Hector Zurita, Paul L. C. Feyen, Alfonso Junior Apicella

Abstract

Previous studies have shown that parvalbumin-expressing neurons (CC-Parv neurons) connect the two hemispheres of motor and sensory areas via the corpus callosum, and are a functional part of the cortical circuit. Here we test the hypothesis that layer 5 CC-Parv neurons possess anatomical and molecular mechanisms which dampen excitability and modulate the gating of interhemispheric inhibition.

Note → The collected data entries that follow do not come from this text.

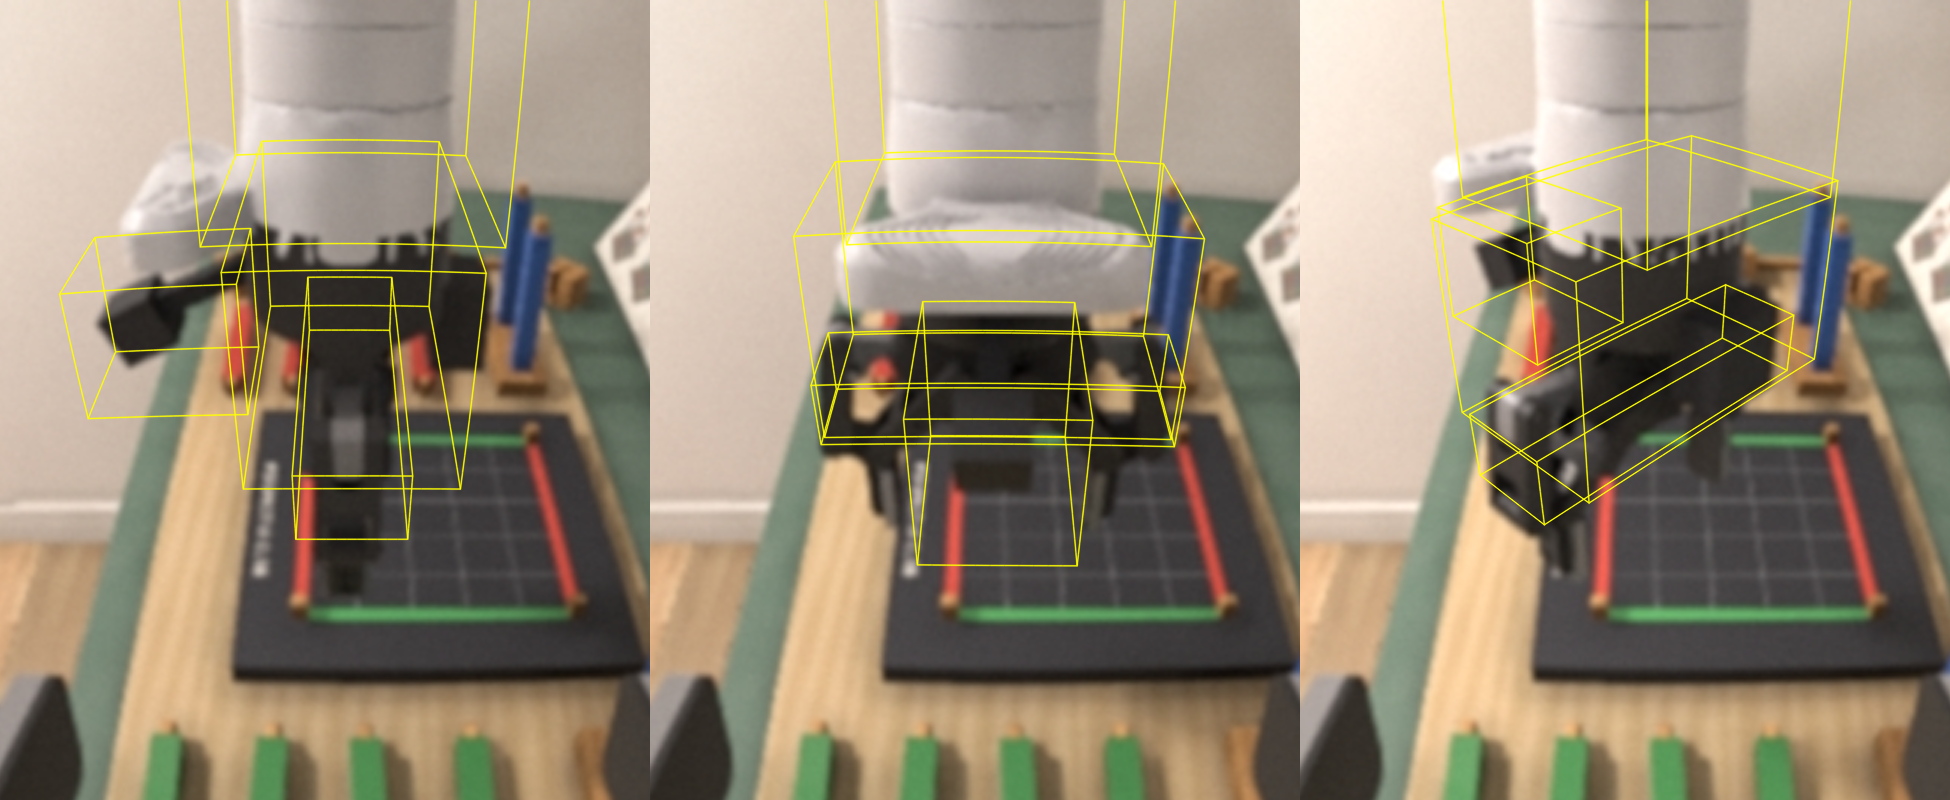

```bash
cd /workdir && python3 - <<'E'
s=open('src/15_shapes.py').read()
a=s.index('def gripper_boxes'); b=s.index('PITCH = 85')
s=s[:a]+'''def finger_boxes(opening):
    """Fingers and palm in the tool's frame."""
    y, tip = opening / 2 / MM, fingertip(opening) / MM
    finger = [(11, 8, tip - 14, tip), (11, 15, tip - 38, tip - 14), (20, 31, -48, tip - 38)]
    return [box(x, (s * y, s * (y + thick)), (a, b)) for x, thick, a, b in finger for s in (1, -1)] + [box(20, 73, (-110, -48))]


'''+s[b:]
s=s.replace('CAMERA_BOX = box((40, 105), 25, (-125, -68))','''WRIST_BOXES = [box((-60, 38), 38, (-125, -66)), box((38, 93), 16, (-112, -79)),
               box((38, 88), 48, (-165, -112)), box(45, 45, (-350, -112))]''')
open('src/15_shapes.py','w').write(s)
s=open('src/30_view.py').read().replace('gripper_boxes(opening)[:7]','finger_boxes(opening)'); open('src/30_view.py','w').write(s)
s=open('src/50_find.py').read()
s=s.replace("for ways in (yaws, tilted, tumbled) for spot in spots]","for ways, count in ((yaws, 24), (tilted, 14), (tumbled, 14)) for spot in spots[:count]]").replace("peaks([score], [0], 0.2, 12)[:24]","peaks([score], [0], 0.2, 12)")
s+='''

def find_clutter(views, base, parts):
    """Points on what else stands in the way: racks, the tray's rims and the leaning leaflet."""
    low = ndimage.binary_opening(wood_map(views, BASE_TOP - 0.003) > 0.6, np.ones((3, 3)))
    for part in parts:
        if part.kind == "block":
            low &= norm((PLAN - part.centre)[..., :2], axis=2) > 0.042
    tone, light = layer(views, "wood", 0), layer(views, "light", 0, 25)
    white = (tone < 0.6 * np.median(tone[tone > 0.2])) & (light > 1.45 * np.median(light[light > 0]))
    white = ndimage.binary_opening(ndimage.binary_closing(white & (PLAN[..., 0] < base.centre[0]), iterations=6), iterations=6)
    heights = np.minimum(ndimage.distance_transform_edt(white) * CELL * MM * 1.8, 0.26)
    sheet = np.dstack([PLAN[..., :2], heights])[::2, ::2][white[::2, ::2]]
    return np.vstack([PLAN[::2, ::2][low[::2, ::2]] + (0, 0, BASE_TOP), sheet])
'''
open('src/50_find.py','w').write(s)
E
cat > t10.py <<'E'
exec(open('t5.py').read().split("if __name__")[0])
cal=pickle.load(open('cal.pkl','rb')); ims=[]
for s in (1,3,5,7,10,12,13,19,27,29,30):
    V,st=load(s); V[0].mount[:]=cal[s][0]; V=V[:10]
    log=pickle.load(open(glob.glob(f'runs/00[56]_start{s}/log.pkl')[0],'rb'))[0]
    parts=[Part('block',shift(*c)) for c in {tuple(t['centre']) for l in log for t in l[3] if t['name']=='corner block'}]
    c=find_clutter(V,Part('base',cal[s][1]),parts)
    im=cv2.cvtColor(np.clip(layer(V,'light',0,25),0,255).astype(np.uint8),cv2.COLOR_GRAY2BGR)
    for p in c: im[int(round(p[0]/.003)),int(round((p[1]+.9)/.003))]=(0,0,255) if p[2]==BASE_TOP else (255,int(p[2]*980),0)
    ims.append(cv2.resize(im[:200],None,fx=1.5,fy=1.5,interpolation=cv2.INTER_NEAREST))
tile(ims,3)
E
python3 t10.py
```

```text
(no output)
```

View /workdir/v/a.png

In order to investigate this hypothesis we use viral tracing to determine the anatomical and electrophysiological properties of layer 5 CC-Parv and parvalbumin-expressing (Parv) neurons of the mouse auditory cortex (AC). Here we show that layer 5 CC-Parv neurons had larger dendritic fields characterized by longer dendrites that branched farther from the soma, whereas layer 5 Parv neurons had smaller dendritic fields characterized by shorter dendrites that branched nearer to the soma. The layer 5 CC-Parv neurons are characterized by delayed action potential (AP) responses to threshold currents, lower firing rates, and lower instantaneous frequencies compared to the layer 5 Parv neurons. Kv1.1 containing K+ channels are the main source of the AP repolarization of the layer 5 CC-Parv and have a major role in determining both the spike delayed response, firing rate and instantaneous frequency of these neurons.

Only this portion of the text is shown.